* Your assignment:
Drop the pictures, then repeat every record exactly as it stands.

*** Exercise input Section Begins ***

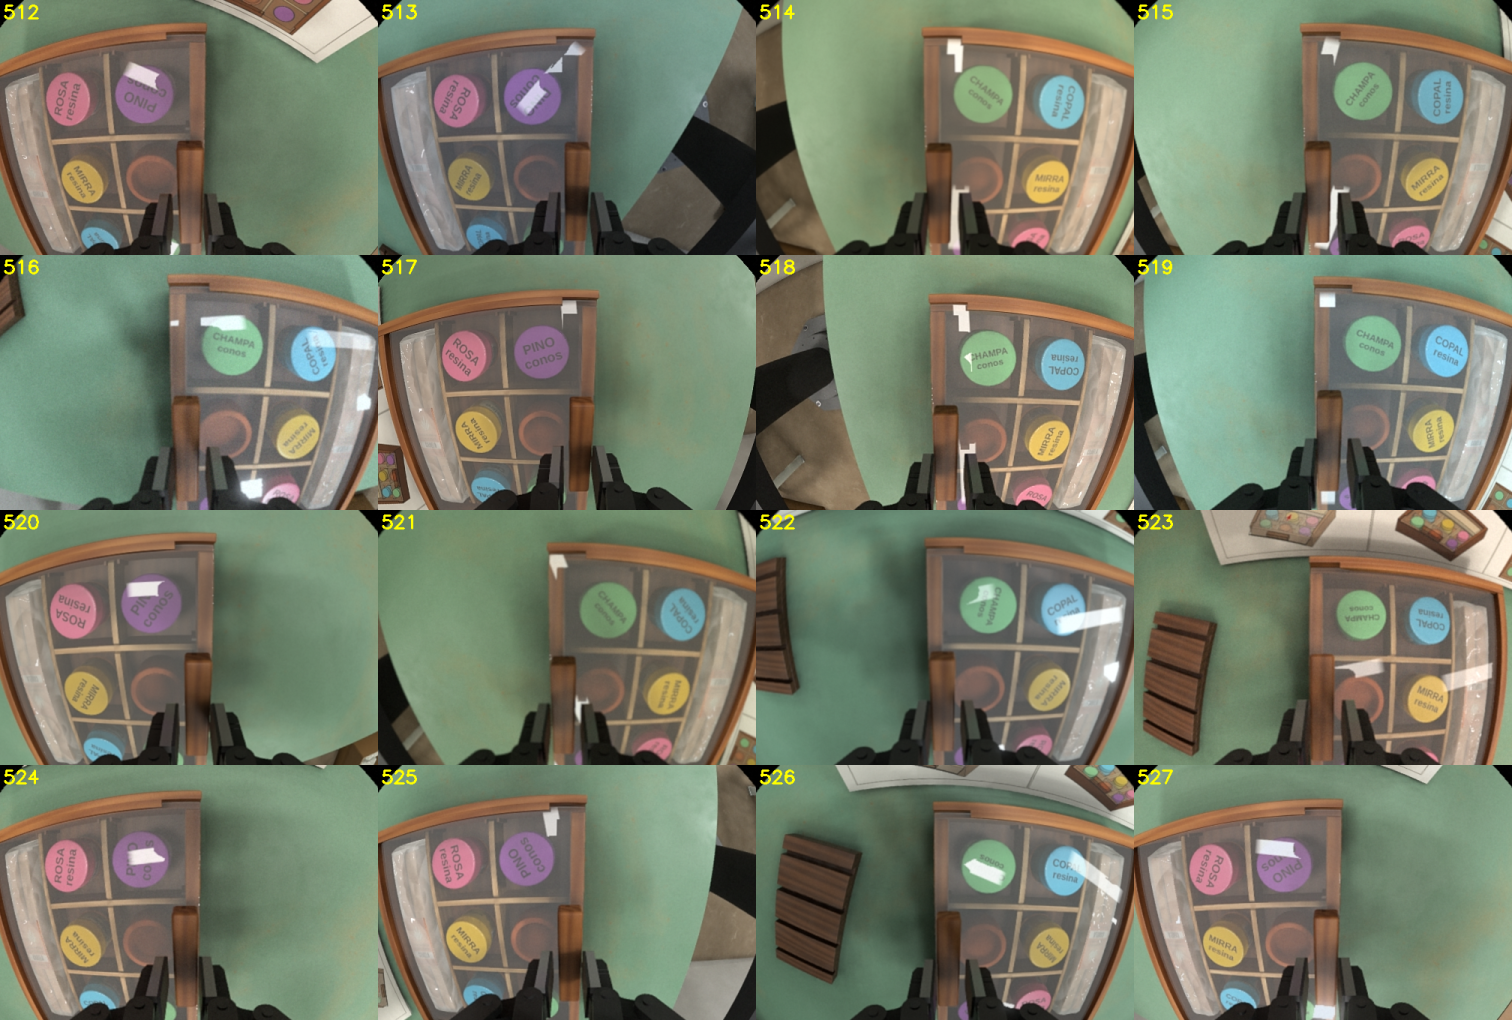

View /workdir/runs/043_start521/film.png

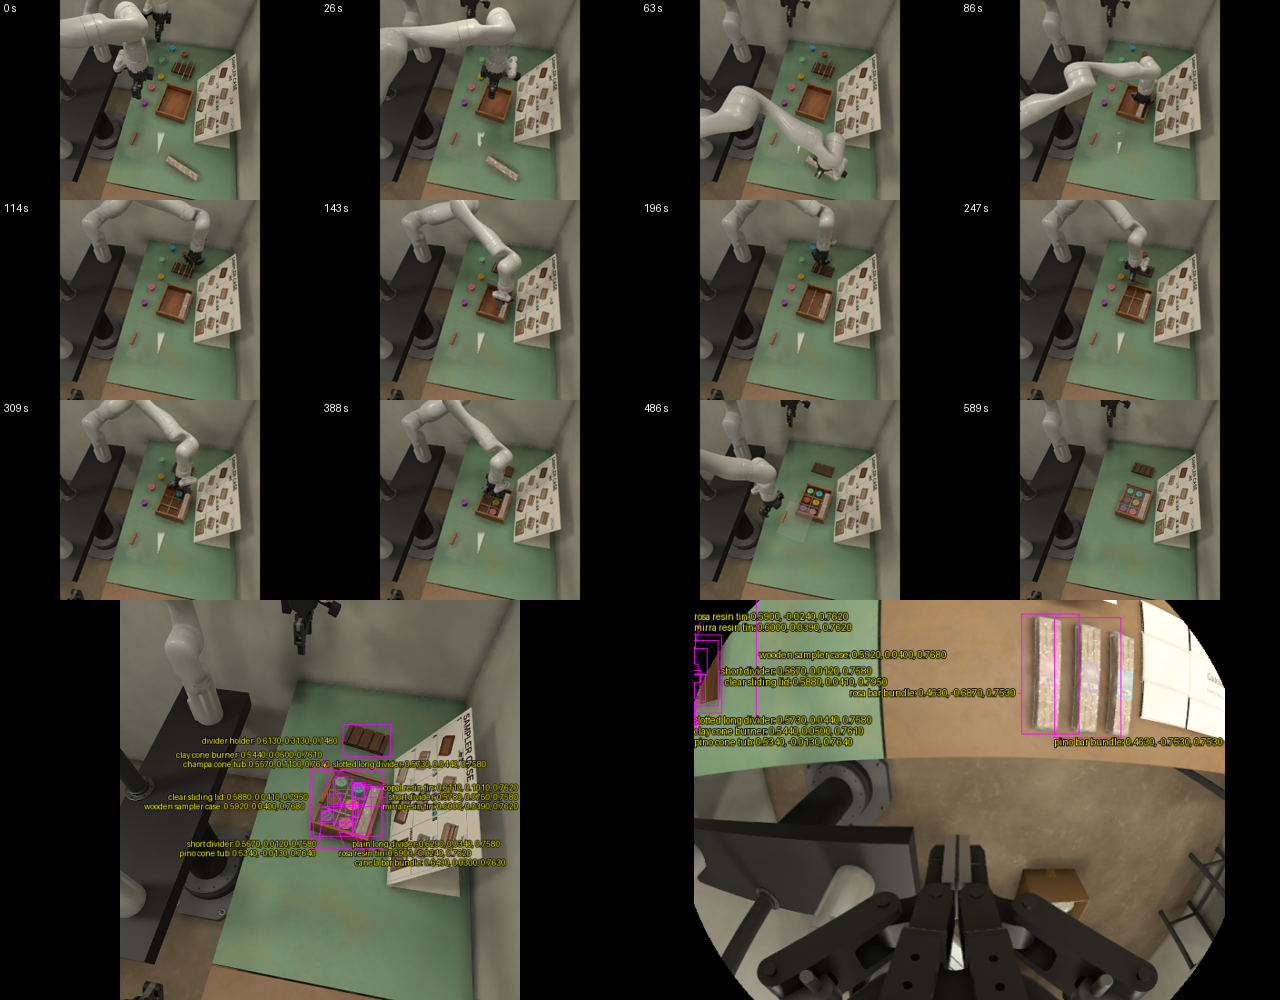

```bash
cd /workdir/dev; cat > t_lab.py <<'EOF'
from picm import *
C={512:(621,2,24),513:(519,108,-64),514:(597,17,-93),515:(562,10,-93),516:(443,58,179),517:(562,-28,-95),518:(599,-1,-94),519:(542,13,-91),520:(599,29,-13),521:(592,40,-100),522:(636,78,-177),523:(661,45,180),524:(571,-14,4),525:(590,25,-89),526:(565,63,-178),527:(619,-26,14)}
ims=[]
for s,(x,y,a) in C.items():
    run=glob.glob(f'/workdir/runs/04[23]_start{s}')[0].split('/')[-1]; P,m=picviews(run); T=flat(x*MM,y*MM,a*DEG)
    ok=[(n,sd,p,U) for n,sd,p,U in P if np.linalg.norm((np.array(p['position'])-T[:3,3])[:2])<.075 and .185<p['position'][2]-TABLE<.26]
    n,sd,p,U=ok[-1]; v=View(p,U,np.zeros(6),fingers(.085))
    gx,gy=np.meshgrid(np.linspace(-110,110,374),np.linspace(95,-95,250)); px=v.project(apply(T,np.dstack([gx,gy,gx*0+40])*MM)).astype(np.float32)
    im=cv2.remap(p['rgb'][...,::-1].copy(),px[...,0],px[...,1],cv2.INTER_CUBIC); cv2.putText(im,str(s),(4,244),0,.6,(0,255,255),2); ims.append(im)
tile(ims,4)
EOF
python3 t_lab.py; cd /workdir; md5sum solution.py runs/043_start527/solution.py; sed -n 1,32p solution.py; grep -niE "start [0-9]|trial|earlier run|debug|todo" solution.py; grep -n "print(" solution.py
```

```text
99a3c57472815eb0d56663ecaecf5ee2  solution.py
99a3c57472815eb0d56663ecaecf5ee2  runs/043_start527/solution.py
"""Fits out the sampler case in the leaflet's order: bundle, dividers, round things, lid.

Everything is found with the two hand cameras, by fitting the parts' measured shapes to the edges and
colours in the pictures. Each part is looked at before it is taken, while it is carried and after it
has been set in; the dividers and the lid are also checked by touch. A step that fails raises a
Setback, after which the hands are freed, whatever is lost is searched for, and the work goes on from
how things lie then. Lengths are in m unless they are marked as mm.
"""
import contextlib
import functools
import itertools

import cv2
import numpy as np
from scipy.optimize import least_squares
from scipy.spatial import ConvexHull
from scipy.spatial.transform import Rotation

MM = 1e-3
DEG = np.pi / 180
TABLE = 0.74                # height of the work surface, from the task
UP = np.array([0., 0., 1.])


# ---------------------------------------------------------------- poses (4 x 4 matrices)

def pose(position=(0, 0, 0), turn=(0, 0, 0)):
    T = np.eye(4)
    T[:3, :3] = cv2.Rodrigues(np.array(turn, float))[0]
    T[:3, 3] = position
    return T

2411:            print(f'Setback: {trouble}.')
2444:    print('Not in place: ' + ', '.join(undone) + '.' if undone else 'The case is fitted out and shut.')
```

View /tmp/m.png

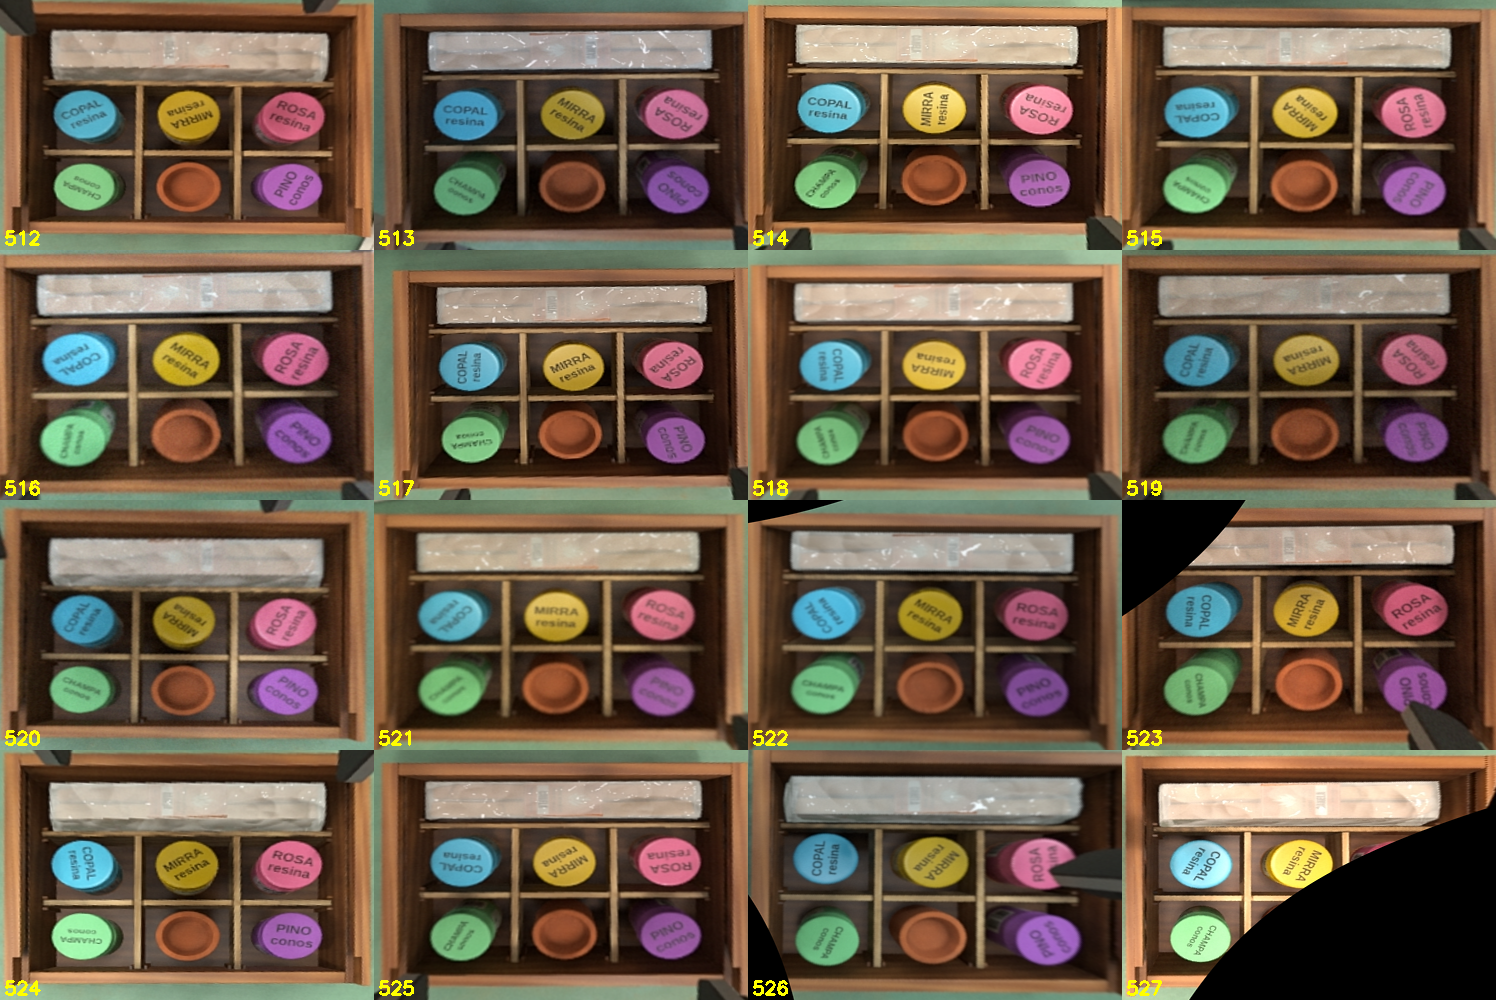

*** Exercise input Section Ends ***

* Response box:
View /workdir/runs/043_start521/film.png


```bash
cd /workdir/dev; cat > t_lab.py <<'EOF'
from picm import *
C={512:(621,2,24),513:(519,108,-64),514:(597,17,-93),515:(562,10,-93),516:(443,58,179),517:(562,-28,-95),518:(599,-1,-94),519:(542,13,-91),520:(599,29,-13),521:(592,40,-100),522:(636,78,-177),523:(661,45,180),524:(571,-14,4),525:(590,25,-89),526:(565,63,-178),527:(619,-26,14)}
ims=[]
for s,(x,y,a) in C.items():
    run=glob.glob(f'/workdir/runs/04[23]_start{s}')[0].split('/')[-1]; P,m=picviews(run); T=flat(x*MM,y*MM,a*DEG)
    ok=[(n,sd,p,U) for n,sd,p,U in P if np.linalg.norm((np.array(p['position'])-T[:3,3])[:2])<.075 and .185<p['position'][2]-TABLE<.26]
    n,sd,p,U=ok[-1]; v=View(p,U,np.zeros(6),fingers(.085))
    gx,gy=np.meshgrid(np.linspace(-110,110,374),np.linspace(95,-95,250)); px=v.project(apply(T,np.dstack([gx,gy,gx*0+40])*MM)).astype(np.float32)
    im=cv2.remap(p['rgb'][...,::-1].copy(),px[...,0],px[...,1],cv2.INTER_CUBIC); cv2.putText(im,str(s),(4,244),0,.6,(0,255,255),2); ims.append(im)
tile(ims,4)
EOF
python3 t_lab.py; cd /workdir; md5sum solution.py runs/043_start527/solution.py; sed -n 1,32p solution.py; grep -niE "start [0-9]|trial|earlier run|debug|todo" solution.py; grep -n "print(" solution.py
```

```text
99a3c57472815eb0d56663ecaecf5ee2  solution.py
99a3c57472815eb0d56663ecaecf5ee2  runs/043_start527/solution.py
"""Fits out the sampler case in the leaflet's order: bundle, dividers, round things, lid.

Everything is found with the two hand cameras, by fitting the parts' measured shapes to the edges and
colours in the pictures. Each part is looked at before it is taken, while it is carried and after it
has been set in; the dividers and the lid are also checked by touch. A step that fails raises a
Setback, after which the hands are freed, whatever is lost is searched for, and the work goes on from
how things lie then. Lengths are in m unless they are marked as mm.
"""
import contextlib
import functools
import itertools

import cv2
import numpy as np
from scipy.optimize import least_squares
from scipy.spatial import ConvexHull
from scipy.spatial.transform import Rotation

MM = 1e-3
DEG = np.pi / 180
TABLE = 0.74                # height of the work surface, from the task
UP = np.array([0., 0., 1.])


# ---------------------------------------------------------------- poses (4 x 4 matrices)

def pose(position=(0, 0, 0), turn=(0, 0, 0)):
    T = np.eye(4)
    T[:3, :3] = cv2.Rodrigues(np.array(turn, float))[0]
    T[:3, 3] = position
    return T

2411:            print(f'Setback: {trouble}.')
2444:    print('Not in place: ' + ', '.join(undone) + '.' if undone else 'The case is fitted out and shut.')
```

View /tmp/m.png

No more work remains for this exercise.